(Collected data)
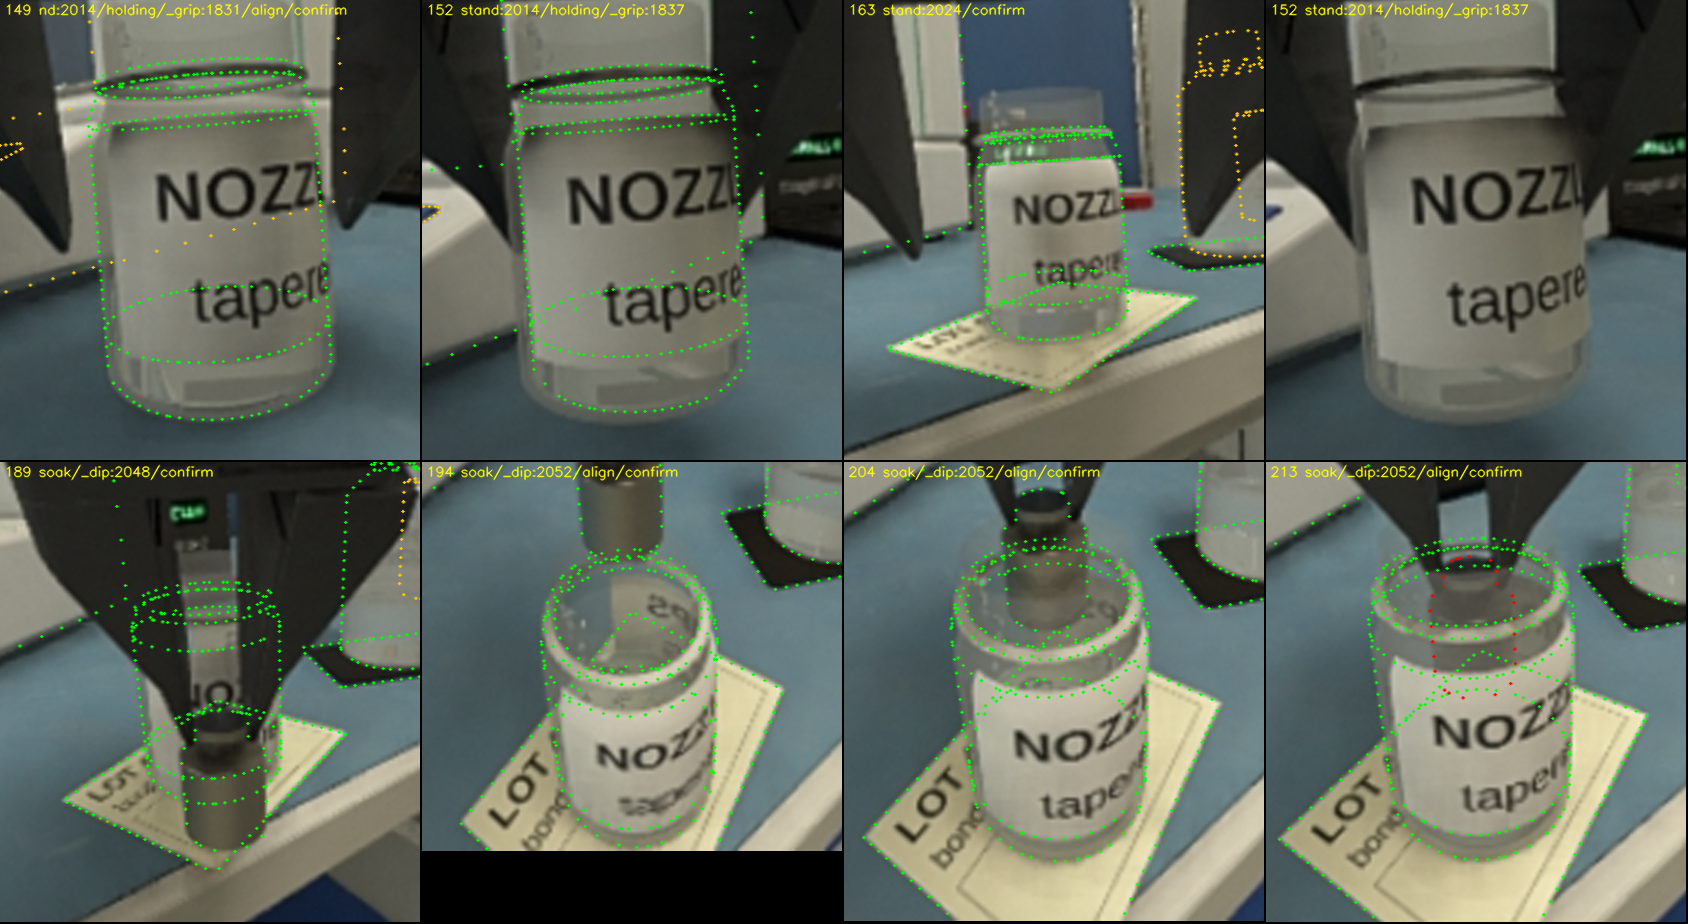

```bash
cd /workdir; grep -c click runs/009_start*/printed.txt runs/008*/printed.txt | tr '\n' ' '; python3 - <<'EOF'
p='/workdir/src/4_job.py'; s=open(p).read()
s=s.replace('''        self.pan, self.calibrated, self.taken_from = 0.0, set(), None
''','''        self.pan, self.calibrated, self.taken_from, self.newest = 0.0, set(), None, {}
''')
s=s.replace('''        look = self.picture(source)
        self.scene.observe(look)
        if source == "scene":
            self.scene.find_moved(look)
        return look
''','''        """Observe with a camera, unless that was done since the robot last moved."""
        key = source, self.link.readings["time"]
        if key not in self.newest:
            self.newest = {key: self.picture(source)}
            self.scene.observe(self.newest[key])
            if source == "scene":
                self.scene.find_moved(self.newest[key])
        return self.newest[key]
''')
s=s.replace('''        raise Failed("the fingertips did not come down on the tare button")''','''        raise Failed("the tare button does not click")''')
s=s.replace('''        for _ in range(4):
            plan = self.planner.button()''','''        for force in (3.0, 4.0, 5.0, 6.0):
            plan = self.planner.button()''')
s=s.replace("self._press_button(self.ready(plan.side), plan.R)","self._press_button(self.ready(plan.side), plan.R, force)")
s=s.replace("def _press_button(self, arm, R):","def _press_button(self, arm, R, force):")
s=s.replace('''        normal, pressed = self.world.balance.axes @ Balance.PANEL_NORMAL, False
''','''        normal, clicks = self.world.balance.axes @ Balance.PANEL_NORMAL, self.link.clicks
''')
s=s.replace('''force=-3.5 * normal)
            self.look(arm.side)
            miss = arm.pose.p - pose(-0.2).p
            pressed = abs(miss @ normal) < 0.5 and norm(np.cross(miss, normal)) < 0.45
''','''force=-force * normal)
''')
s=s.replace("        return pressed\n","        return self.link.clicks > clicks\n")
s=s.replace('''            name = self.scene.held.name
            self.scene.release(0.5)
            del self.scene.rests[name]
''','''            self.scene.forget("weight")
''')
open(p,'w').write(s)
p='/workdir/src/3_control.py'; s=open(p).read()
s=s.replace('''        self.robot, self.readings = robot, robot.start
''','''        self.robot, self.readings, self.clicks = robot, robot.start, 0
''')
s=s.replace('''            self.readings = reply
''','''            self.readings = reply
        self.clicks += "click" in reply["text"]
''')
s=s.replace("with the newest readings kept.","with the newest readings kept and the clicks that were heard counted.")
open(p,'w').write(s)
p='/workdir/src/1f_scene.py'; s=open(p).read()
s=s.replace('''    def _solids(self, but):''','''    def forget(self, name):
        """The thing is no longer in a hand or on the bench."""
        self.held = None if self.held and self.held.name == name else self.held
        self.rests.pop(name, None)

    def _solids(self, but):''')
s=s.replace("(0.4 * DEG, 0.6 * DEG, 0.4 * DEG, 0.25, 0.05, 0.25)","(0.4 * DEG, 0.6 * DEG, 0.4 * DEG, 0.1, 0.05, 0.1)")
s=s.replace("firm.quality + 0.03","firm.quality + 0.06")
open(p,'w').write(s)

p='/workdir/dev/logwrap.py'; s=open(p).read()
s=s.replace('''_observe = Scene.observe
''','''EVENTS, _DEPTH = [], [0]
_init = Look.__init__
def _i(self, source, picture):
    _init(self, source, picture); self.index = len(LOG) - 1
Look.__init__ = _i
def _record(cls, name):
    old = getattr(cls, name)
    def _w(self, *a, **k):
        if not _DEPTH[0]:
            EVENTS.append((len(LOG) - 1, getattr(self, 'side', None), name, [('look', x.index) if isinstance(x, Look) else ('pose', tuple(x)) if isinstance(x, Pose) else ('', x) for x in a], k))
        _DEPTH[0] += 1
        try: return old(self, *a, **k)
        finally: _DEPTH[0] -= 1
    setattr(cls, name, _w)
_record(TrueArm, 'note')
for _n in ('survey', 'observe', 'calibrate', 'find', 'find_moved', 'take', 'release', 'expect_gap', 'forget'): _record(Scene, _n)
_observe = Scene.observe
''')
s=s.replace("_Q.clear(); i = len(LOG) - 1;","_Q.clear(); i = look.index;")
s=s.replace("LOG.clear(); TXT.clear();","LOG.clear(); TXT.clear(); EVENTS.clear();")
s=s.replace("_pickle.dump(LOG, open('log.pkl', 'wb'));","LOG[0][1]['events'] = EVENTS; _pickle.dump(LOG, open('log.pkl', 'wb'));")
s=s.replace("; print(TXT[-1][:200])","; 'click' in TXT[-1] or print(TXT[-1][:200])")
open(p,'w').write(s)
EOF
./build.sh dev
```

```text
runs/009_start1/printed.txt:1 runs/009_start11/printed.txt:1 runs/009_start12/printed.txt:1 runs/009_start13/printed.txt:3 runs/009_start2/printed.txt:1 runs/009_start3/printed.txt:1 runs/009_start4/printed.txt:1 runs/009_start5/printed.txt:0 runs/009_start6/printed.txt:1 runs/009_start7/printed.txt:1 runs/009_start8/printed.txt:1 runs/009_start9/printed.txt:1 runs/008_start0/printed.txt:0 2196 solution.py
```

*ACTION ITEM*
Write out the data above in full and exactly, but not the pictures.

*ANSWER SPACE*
```bash
cd /workdir; grep -c click runs/009_start*/printed.txt runs/008*/printed.txt | tr '\n' ' '; python3 - <<'EOF'
p='/workdir/src/4_job.py'; s=open(p).read()
s=s.replace('''        self.pan, self.calibrated, self.taken_from = 0.0, set(), None
''','''        self.pan, self.calibrated, self.taken_from, self.newest = 0.0, set(), None, {}
''')
s=s.replace('''        look = self.picture(source)
        self.scene.observe(look)
        if source == "scene":
            self.scene.find_moved(look)
        return look
''','''        """Observe with a camera, unless that was done since the robot last moved."""
        key = source, self.link.readings["time"]
        if key not in self.newest:
            self.newest = {key: self.picture(source)}
            self.scene.observe(self.newest[key])
            if source == "scene":
                self.scene.find_moved(self.newest[key])
        return self.newest[key]
''')
s=s.replace('''        raise Failed("the fingertips did not come down on the tare button")''','''        raise Failed("the tare button does not click")''')
s=s.replace('''        for _ in range(4):
            plan = self.planner.button()''','''        for force in (3.0, 4.0, 5.0, 6.0):
            plan = self.planner.button()''')
s=s.replace("self._press_button(self.ready(plan.side), plan.R)","self._press_button(self.ready(plan.side), plan.R, force)")
s=s.replace("def _press_button(self, arm, R):","def _press_button(self, arm, R, force):")
s=s.replace('''        normal, pressed = self.world.balance.axes @ Balance.PANEL_NORMAL, False
''','''        normal, clicks = self.world.balance.axes @ Balance.PANEL_NORMAL, self.link.clicks
''')
s=s.replace('''force=-3.5 * normal)
            self.look(arm.side)
            miss = arm.pose.p - pose(-0.2).p
            pressed = abs(miss @ normal) < 0.5 and norm(np.cross(miss, normal)) < 0.45
''','''force=-force * normal)
''')
s=s.replace("        return pressed\n","        return self.link.clicks > clicks\n")
s=s.replace('''            name = self.scene.held.name
            self.scene.release(0.5)
            del self.scene.rests[name]
''','''            self.scene.forget("weight")
''')
open(p,'w').write(s)
p='/workdir/src/3_control.py'; s=open(p).read()
s=s.replace('''        self.robot, self.readings = robot, robot.start
''','''        self.robot, self.readings, self.clicks = robot, robot.start, 0
''')
s=s.replace('''            self.readings = reply
''','''            self.readings = reply
        self.clicks += "click" in reply["text"]
''')
s=s.replace("with the newest readings kept.","with the newest readings kept and the clicks that were heard counted.")
open(p,'w').write(s)
p='/workdir/src/1f_scene.py'; s=open(p).read()
s=s.replace('''    def _solids(self, but):''','''    def forget(self, name):
        """The thing is no longer in a hand or on the bench."""
        self.held = None if self.held and self.held.name == name else self.held
        self.rests.pop(name, None)

    def _solids(self, but):''')
s=s.replace("(0.4 * DEG, 0.6 * DEG, 0.4 * DEG, 0.25, 0.05, 0.25)","(0.4 * DEG, 0.6 * DEG, 0.4 * DEG, 0.1, 0.05, 0.1)")
s=s.replace("firm.quality + 0.03","firm.quality + 0.06")
open(p,'w').write(s)

p='/workdir/dev/logwrap.py'; s=open(p).read()
s=s.replace('''_observe = Scene.observe
''','''EVENTS, _DEPTH = [], [0]
_init = Look.__init__
def _i(self, source, picture):
    _init(self, source, picture); self.index = len(LOG) - 1
Look.__init__ = _i
def _record(cls, name):
    old = getattr(cls, name)
    def _w(self, *a, **k):
        if not _DEPTH[0]:
            EVENTS.append((len(LOG) - 1, getattr(self, 'side', None), name, [('look', x.index) if isinstance(x, Look) else ('pose', tuple(x)) if isinstance(x, Pose) else ('', x) for x in a], k))
        _DEPTH[0] += 1
        try: return old(self, *a, **k)
        finally: _DEPTH[0] -= 1
    setattr(cls, name, _w)
_record(TrueArm, 'note')
for _n in ('survey', 'observe', 'calibrate', 'find', 'find_moved', 'take', 'release', 'expect_gap', 'forget'): _record(Scene, _n)
_observe = Scene.observe
''')
s=s.replace("_Q.clear(); i = len(LOG) - 1;","_Q.clear(); i = look.index;")
s=s.replace("LOG.clear(); TXT.clear();","LOG.clear(); TXT.clear(); EVENTS.clear();")
s=s.replace("_pickle.dump(LOG, open('log.pkl', 'wb'));","LOG[0][1]['events'] = EVENTS; _pickle.dump(LOG, open('log.pkl', 'wb'));")
s=s.replace("; print(TXT[-1][:200])","; 'click' in TXT[-1] or print(TXT[-1][:200])")
open(p,'w').write(s)
EOF
./build.sh dev
```

```text
runs/009_start1/printed.txt:1 runs/009_start11/printed.txt:1 runs/009_start12/printed.txt:1 runs/009_start13/printed.txt:3 runs/009_start2/printed.txt:1 runs/009_start3/printed.txt:1 runs/009_start4/printed.txt:1 runs/009_start5/printed.txt:0 runs/009_start6/printed.txt:1 runs/009_start7/printed.txt:1 runs/009_start8/printed.txt:1 runs/009_start9/printed.txt:1 runs/008_start0/printed.txt:0 2196 solution.py
```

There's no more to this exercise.